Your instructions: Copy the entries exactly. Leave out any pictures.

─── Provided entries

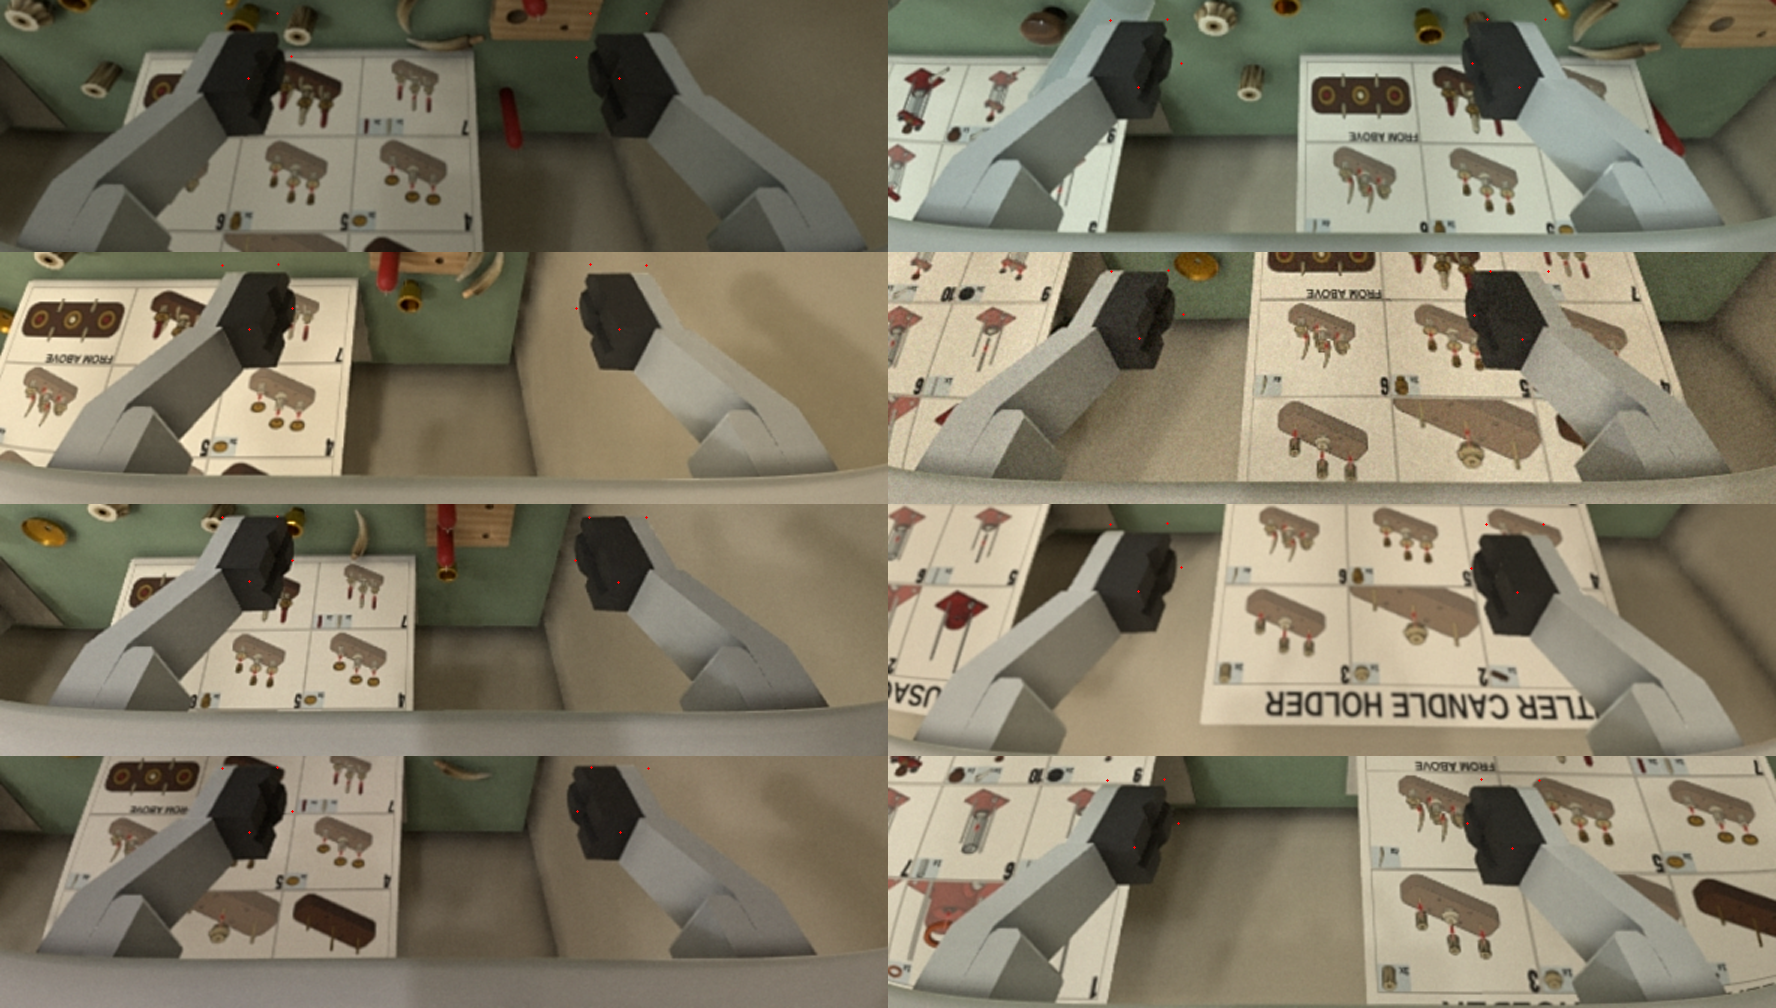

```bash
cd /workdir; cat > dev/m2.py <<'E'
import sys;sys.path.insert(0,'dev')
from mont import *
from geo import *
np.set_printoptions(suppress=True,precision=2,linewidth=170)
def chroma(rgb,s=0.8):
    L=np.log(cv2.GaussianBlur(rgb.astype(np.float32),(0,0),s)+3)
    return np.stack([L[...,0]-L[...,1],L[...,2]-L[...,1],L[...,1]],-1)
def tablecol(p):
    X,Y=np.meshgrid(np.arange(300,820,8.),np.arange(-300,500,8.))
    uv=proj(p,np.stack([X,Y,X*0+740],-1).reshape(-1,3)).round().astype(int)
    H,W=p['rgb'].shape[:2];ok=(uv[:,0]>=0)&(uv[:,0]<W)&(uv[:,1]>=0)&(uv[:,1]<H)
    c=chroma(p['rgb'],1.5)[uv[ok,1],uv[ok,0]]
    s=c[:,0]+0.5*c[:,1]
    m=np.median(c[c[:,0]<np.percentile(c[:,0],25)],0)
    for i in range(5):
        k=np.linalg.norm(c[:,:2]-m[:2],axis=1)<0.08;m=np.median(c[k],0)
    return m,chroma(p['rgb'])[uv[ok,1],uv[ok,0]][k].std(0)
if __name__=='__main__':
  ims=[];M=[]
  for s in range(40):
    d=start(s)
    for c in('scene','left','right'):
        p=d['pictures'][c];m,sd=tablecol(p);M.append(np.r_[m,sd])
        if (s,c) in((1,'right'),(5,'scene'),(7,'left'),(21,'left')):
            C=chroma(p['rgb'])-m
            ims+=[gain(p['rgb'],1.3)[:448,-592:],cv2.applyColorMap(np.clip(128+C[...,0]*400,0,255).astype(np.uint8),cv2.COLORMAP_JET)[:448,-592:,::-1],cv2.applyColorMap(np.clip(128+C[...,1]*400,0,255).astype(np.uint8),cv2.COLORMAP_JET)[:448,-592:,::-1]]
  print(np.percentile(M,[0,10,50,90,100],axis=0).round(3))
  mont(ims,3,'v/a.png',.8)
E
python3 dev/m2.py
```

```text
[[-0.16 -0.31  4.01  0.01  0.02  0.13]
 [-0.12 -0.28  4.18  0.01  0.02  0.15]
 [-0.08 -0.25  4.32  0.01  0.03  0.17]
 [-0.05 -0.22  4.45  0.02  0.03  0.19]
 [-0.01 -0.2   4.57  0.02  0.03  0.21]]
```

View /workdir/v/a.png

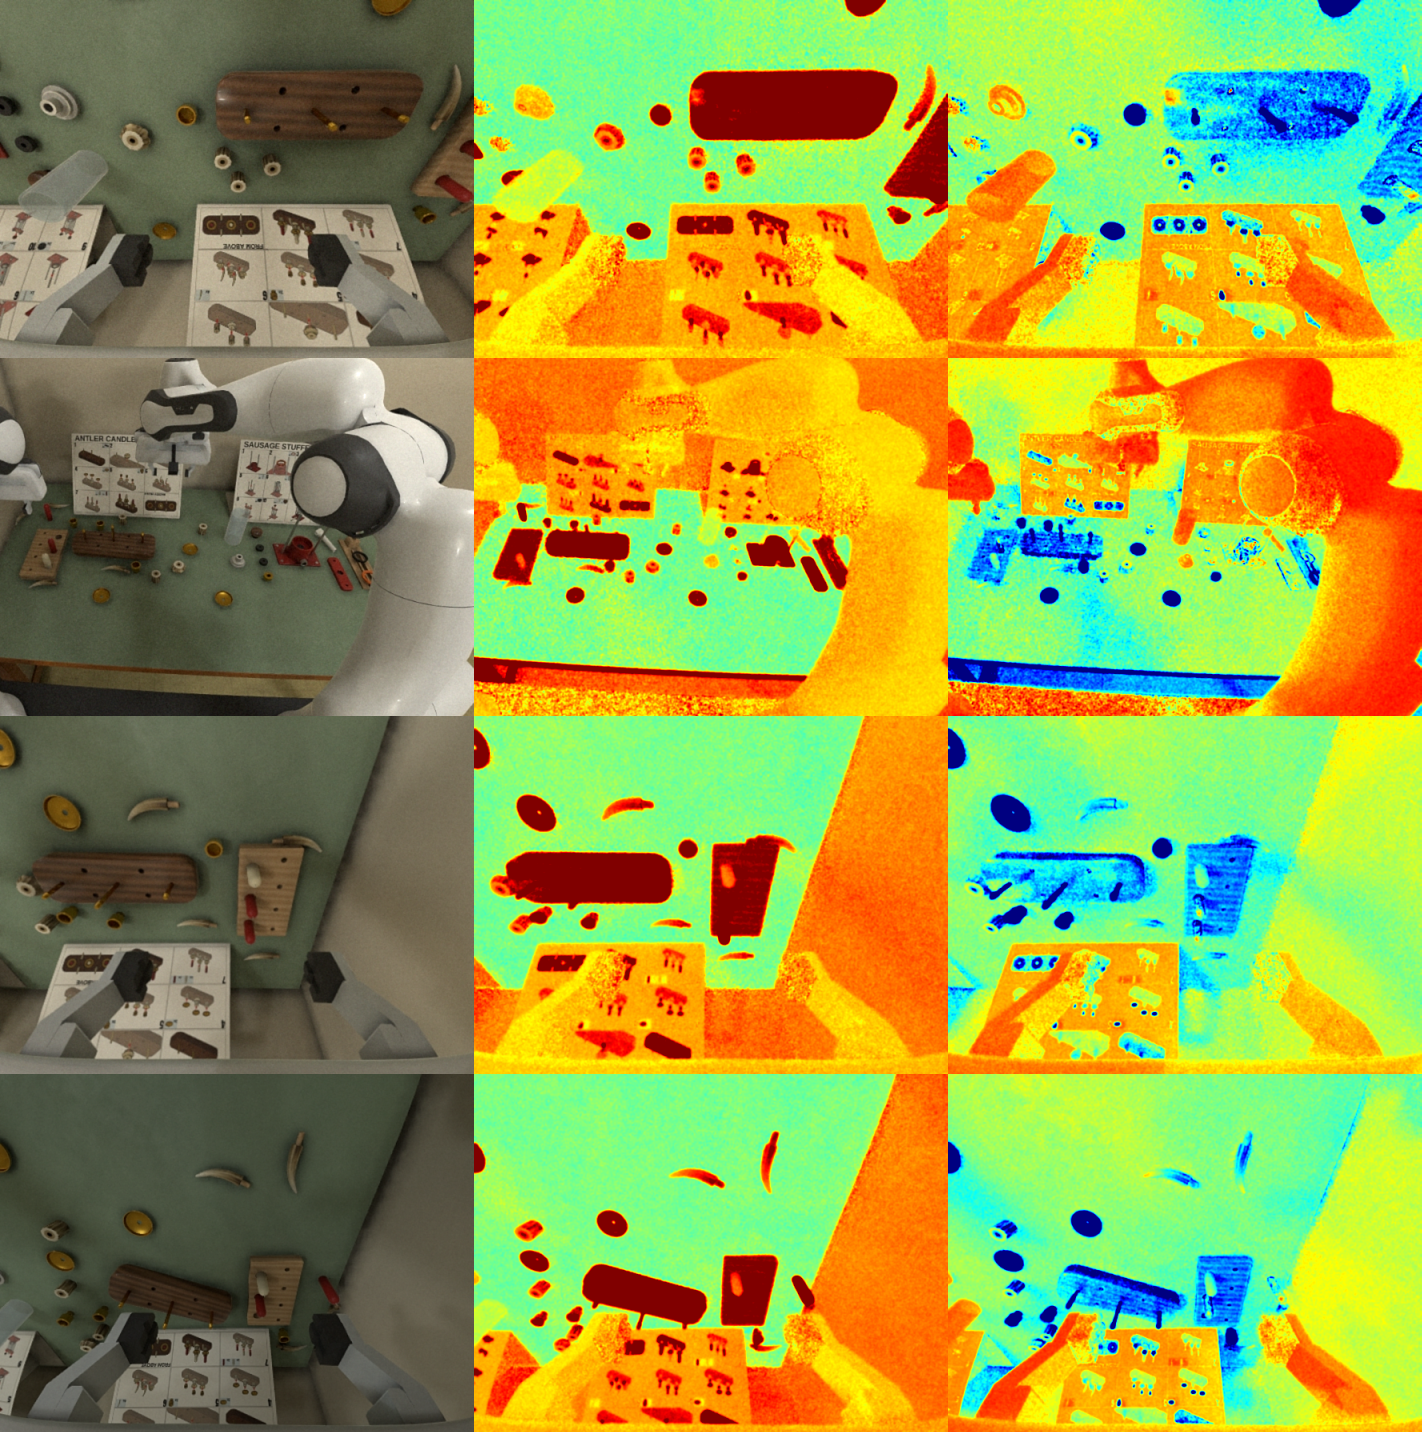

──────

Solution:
```bash
cd /workdir; cat > dev/m2.py <<'E'
import sys;sys.path.insert(0,'dev')
from mont import *
from geo import *
np.set_printoptions(suppress=True,precision=2,linewidth=170)
def chroma(rgb,s=0.8):
    L=np.log(cv2.GaussianBlur(rgb.astype(np.float32),(0,0),s)+3)
    return np.stack([L[...,0]-L[...,1],L[...,2]-L[...,1],L[...,1]],-1)
def tablecol(p):
    X,Y=np.meshgrid(np.arange(300,820,8.),np.arange(-300,500,8.))
    uv=proj(p,np.stack([X,Y,X*0+740],-1).reshape(-1,3)).round().astype(int)
    H,W=p['rgb'].shape[:2];ok=(uv[:,0]>=0)&(uv[:,0]<W)&(uv[:,1]>=0)&(uv[:,1]<H)
    c=chroma(p['rgb'],1.5)[uv[ok,1],uv[ok,0]]
    s=c[:,0]+0.5*c[:,1]
    m=np.median(c[c[:,0]<np.percentile(c[:,0],25)],0)
    for i in range(5):
        k=np.linalg.norm(c[:,:2]-m[:2],axis=1)<0.08;m=np.median(c[k],0)
    return m,chroma(p['rgb'])[uv[ok,1],uv[ok,0]][k].std(0)
if __name__=='__main__':
  ims=[];M=[]
  for s in range(40):
    d=start(s)
    for c in('scene','left','right'):
        p=d['pictures'][c];m,sd=tablecol(p);M.append(np.r_[m,sd])
        if (s,c) in((1,'right'),(5,'scene'),(7,'left'),(21,'left')):
            C=chroma(p['rgb'])-m
            ims+=[gain(p['rgb'],1.3)[:448,-592:],cv2.applyColorMap(np.clip(128+C[...,0]*400,0,255).astype(np.uint8),cv2.COLORMAP_JET)[:448,-592:,::-1],cv2.applyColorMap(np.clip(128+C[...,1]*400,0,255).astype(np.uint8),cv2.COLORMAP_JET)[:448,-592:,::-1]]
  print(np.percentile(M,[0,10,50,90,100],axis=0).round(3))
  mont(ims,3,'v/a.png',.8)
E
python3 dev/m2.py
```

```text
[[-0.16 -0.31  4.01  0.01  0.02  0.13]
 [-0.12 -0.28  4.18  0.01  0.02  0.15]
 [-0.08 -0.25  4.32  0.01  0.03  0.17]
 [-0.05 -0.22  4.45  0.02  0.03  0.19]
 [-0.01 -0.2   4.57  0.02  0.03  0.21]]
```

View /workdir/v/a.png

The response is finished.